Claire was quiet on the walk back to the manse, avoiding Roger's tentative queries. She refused his proffered arm, walking alone, head down in thought. Not as though she were making up her mind, Roger thought; she had already done that. She was deciding what to say.
Roger himself was wondering. The quiet gave him respite from the turmoil of the day's revelations—enough to wonder precisely why Claire had chosen to include him in them. She could easily have told Brianna alone, had she wished to. Was it only that she had feared what Brianna's reaction to the story might be, and been reluctant to meet it alone? Or had she gambled that he would—as he had—believe her, and thus sought to enlist him as an ally in the cause of truth—her truth, and Brianna's?

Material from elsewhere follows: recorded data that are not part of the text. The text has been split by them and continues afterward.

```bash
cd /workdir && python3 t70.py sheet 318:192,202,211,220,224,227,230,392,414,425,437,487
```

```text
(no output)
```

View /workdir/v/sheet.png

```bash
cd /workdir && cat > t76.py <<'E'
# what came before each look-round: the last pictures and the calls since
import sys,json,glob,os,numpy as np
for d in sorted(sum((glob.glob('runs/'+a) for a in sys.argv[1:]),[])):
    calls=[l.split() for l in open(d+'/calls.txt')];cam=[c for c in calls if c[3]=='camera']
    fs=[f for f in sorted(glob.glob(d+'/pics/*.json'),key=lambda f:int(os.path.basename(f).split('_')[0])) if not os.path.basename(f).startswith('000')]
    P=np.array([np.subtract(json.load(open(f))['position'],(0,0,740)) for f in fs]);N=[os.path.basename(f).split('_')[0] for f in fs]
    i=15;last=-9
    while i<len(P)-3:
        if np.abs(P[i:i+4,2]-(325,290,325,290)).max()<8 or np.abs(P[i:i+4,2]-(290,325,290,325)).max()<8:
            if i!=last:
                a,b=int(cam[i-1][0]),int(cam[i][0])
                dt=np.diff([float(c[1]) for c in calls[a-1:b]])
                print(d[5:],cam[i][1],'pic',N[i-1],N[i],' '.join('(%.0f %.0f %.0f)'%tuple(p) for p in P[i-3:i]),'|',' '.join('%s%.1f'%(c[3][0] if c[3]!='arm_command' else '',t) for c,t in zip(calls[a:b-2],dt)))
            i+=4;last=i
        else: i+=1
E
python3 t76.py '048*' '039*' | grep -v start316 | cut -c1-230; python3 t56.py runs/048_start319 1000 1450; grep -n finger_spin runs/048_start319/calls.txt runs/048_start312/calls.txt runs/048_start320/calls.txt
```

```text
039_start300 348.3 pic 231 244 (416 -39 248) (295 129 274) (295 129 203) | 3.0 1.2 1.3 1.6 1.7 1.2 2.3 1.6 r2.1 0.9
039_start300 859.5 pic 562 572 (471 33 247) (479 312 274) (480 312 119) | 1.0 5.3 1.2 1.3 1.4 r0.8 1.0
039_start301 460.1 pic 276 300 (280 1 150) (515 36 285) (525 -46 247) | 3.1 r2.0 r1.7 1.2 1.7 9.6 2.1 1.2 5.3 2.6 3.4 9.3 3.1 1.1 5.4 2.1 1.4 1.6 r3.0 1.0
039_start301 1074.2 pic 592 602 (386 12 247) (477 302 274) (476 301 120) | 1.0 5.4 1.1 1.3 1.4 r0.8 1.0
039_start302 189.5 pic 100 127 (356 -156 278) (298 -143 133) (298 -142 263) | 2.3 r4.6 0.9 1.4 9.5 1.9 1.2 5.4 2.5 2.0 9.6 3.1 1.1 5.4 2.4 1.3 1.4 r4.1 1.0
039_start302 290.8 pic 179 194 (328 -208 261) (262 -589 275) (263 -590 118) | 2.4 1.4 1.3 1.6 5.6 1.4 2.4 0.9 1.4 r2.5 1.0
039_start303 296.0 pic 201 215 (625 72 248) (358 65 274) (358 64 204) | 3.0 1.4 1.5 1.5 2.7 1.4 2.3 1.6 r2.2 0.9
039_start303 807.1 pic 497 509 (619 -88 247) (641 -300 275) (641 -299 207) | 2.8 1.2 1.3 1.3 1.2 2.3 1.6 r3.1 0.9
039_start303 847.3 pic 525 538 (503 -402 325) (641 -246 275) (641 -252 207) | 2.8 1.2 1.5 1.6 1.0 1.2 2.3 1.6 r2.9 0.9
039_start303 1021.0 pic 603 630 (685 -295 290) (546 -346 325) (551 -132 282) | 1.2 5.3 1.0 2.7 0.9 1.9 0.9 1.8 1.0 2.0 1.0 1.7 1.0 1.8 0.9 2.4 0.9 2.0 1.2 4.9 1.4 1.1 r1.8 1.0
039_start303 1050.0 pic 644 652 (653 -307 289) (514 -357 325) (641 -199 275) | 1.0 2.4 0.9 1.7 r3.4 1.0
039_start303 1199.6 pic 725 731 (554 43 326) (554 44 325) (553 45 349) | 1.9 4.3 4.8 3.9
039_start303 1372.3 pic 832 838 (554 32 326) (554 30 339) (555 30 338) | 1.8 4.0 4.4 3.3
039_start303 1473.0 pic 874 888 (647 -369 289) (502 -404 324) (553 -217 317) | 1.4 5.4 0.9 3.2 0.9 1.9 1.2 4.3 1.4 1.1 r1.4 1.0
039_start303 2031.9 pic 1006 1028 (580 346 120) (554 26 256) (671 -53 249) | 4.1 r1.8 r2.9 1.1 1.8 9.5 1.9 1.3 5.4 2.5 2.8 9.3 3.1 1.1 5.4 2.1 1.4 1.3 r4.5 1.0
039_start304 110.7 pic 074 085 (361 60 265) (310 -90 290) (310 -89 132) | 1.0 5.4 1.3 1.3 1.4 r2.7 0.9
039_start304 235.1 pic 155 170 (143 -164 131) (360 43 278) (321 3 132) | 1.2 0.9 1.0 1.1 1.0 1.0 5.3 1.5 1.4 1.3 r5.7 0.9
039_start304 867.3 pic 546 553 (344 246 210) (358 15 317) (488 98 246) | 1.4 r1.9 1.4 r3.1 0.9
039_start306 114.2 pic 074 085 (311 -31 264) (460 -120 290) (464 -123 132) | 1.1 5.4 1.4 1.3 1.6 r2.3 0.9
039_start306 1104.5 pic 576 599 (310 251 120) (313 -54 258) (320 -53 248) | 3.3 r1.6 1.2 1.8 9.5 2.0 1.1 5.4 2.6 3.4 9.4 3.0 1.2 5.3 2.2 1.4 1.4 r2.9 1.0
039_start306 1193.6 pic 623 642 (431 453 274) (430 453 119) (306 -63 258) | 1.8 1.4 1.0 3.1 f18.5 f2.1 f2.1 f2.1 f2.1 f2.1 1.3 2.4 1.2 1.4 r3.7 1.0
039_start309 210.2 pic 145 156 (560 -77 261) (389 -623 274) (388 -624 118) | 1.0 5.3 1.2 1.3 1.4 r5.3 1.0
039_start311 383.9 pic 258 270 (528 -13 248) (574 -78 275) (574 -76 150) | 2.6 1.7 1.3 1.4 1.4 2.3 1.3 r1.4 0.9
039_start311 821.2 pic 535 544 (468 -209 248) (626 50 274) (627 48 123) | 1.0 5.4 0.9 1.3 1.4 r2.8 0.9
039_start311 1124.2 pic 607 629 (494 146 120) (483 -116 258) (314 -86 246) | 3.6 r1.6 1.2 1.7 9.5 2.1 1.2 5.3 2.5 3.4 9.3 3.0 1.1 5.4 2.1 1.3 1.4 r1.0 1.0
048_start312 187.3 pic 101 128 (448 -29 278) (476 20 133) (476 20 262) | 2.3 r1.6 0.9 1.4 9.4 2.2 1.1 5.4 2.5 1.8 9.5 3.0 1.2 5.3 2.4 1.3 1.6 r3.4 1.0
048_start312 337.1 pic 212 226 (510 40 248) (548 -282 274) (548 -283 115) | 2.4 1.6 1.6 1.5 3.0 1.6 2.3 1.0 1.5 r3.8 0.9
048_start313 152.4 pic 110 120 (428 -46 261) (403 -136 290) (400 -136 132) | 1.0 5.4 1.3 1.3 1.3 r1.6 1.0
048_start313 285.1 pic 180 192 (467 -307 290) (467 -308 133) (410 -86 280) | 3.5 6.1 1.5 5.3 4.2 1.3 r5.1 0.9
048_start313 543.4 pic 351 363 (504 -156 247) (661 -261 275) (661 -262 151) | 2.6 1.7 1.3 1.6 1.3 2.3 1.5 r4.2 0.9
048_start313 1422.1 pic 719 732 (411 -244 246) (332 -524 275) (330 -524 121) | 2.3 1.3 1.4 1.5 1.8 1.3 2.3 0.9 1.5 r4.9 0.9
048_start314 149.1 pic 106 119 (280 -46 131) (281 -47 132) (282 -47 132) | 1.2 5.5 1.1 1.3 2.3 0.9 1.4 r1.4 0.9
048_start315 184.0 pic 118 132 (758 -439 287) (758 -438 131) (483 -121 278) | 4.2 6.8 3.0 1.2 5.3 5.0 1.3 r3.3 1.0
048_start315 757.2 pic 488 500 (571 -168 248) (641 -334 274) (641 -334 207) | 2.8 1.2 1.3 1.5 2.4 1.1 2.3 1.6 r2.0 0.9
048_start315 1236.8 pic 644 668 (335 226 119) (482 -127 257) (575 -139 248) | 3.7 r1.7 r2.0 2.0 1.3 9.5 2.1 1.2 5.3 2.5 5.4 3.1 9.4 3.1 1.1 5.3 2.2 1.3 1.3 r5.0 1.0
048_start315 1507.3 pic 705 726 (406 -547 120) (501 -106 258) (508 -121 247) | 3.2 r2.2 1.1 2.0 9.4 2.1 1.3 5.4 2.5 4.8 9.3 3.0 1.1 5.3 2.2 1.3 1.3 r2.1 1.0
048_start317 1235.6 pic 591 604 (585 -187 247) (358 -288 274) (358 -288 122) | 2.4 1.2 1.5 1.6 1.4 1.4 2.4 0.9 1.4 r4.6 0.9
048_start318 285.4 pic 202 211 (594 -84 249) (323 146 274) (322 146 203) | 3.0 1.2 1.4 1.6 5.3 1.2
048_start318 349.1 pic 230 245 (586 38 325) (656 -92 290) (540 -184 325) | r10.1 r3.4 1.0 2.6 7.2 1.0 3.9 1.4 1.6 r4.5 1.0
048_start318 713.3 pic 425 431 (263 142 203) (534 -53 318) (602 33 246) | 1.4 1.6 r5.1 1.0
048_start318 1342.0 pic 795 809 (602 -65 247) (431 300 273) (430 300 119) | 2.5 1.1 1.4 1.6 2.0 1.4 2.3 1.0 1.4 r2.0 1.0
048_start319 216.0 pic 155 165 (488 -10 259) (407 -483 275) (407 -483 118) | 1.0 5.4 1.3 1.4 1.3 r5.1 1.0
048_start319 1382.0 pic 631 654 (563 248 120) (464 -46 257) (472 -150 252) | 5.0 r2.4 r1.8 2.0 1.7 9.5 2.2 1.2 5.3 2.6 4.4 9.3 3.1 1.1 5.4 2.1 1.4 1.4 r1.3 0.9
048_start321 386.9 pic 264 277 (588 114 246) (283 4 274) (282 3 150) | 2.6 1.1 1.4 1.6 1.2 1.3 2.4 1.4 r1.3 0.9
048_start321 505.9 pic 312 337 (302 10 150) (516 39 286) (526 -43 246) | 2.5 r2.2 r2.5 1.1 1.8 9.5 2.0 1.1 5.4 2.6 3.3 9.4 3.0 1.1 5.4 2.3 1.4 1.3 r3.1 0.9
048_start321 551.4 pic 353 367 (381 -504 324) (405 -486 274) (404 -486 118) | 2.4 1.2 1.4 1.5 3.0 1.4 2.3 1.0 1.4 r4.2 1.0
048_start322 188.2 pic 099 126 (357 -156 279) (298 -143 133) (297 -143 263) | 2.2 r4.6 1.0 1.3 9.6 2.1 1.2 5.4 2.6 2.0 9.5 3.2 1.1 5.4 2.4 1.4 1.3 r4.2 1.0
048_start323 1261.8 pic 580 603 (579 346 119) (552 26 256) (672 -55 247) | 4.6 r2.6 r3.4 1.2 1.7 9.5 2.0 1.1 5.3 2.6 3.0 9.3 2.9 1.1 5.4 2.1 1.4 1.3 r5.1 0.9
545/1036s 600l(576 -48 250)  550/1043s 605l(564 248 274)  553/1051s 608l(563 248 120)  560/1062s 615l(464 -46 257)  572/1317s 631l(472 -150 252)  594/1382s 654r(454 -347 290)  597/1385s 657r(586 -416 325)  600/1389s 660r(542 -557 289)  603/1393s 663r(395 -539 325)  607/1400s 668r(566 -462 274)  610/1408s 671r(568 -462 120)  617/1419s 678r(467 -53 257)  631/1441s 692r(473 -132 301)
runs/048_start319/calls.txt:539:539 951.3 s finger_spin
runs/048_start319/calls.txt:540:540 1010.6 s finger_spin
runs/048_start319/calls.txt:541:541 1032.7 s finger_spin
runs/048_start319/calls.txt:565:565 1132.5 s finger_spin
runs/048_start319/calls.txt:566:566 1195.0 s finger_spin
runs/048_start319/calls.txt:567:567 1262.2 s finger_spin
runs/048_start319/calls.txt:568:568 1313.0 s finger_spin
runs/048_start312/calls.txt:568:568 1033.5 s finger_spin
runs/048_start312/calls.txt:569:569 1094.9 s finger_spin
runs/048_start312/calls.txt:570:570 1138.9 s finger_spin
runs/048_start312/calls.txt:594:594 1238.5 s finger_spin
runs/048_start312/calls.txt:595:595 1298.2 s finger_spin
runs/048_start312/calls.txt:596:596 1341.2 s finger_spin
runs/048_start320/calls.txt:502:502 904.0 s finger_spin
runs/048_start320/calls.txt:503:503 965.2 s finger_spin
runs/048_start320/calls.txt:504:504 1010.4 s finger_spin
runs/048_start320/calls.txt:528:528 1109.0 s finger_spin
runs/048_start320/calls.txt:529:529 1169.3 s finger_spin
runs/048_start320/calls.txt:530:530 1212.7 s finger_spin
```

His curiosity had reached near boiling point by the time they reached the manse. Still, there was work to do first; together, they unloaded one of the tallest bookshelves, and pushed it in front of the shattered window, shutting out the cold night air.
Flushed from the exertion, Claire sat down on the sofa while he went to pour a pair of whiskies from the small drinks-table in the corner. When Mrs. Graham had been alive, she had always brought drinks on a tray, properly napkined, doilied, and adorned with accompanying biscuits. Fiona, if allowed, would willingly have done the same, but Roger much preferred the simplicity of pouring his own drink in solitude.